While India strictly maintains a policy of neutrality, it joined China in voting to condemn Russia in a UN vote a few months ago. India is buying the oil that Russia cannot sell to the West, but this and its reliance on Russian weapons is pushed aside in Western capitals.
With India’s population estimated by the UN to have overtaken that of China, and with the fast growth of its economy and middle class, much of the world is keen for far closer ties. This gives India great leeway in what it does. While BRICS membership suits India as a point of diplomatic contact, its increasingly close ties with the West mean it is not about to join up with its rival China on any initiative.
The events of the past week in Russia, the cold reception of the African delegation in Moscow, and Modi’s warm welcome in Washington should force a reappraisal by Pretoria.
But the ANC’s heart is with Russia and China. Last week the Chief of the South African National Defence Force was in Beijing for talks about increased military co-operation. This was not a good time for the visit. The US is on the verge of re-considering South Africa’s eligibility to continue to receive tariff-free benefits for many of its exports under the Africa Growth and Opportunity Act.

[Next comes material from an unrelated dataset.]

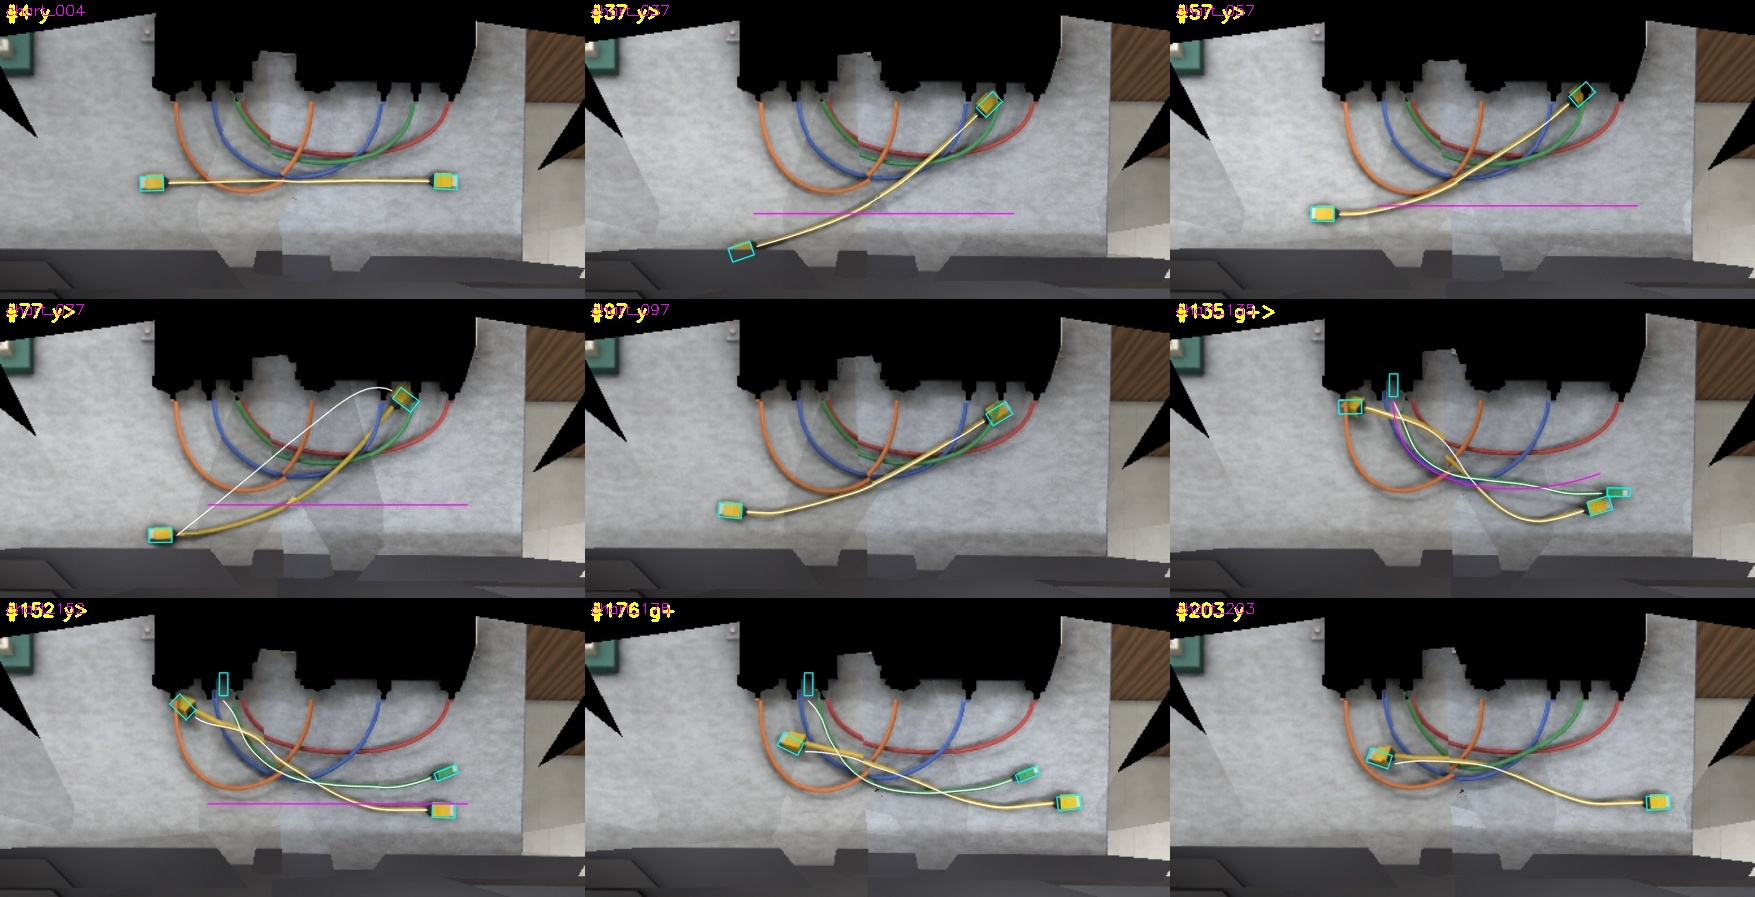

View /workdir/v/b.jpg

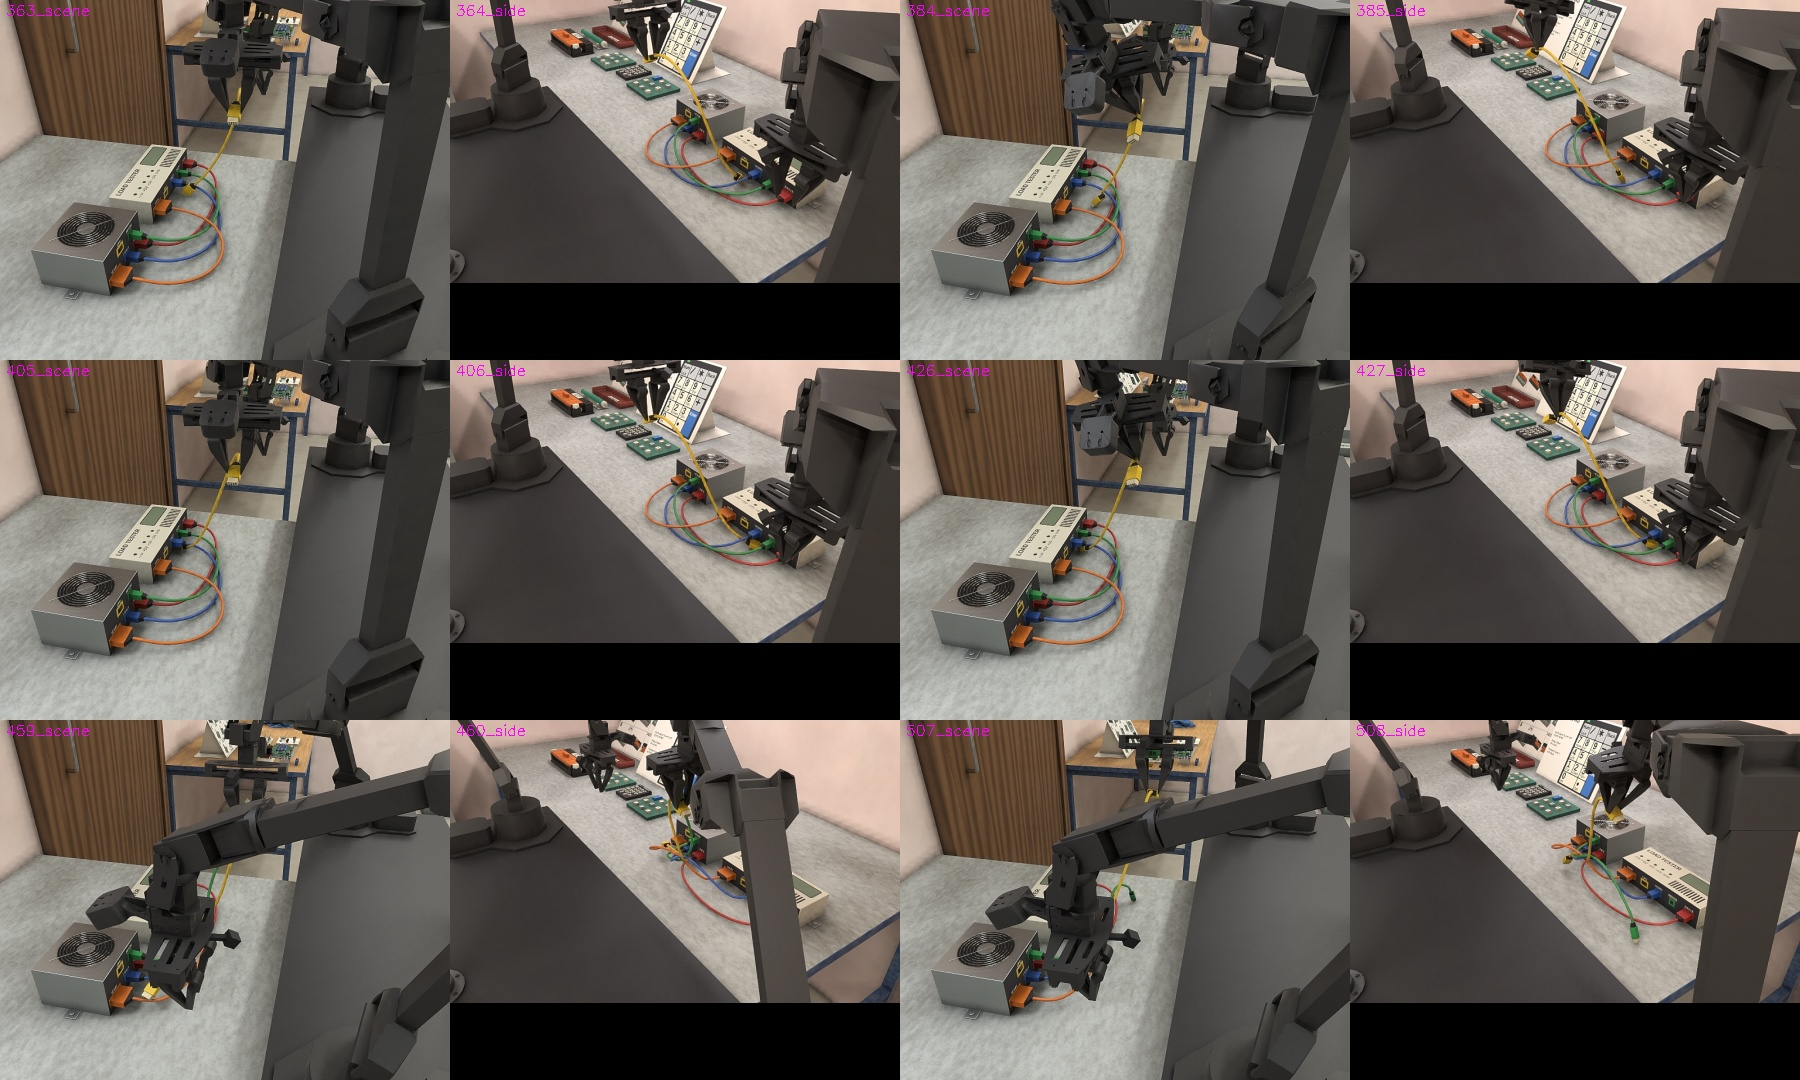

Russia can offer little to South Africa, and China, although a major trade partner, is not a leading investor or aid donor to the country. Neither is part of the group that has made a commitment of $8.5 billion to finance South Africa’s Just Energy Transition. The loans will be funded by the US, the European Union, France, Germany and the UK.
While this support for renewables might not end South Africa’s dire energy predicament, it will help. Neither Eskom, nor the government, nor the private sector has the resources to massively finance SA energy investment needs. Russia cannot afford to give us favourable terms on a nuclear deal, and China may make loans on commercial terms.
As this article in the Daily Maverick points out, European Prime Ministers and foreign ministers have been flocking to Pretoria in recent weeks. Why are they streaming to Pretoria? The sole reason cannot be to talk about green energy. They must have come with queries and warnings about where South Africa stands on the big issues of the day.
The visits might have resulted in an invitation to French President Emmanuel Macron to attend the BRICS summit being hosted by South Africa. A summit without Putin, but with Macron would signal change, but real neutrality would require more.
The world changed last week, but it is unclear whether Pretoria fully realises the extent of this, and how it should best respond.
Jonathan Katzenellenbogen is a Johannesburg-based freelance financial journalist.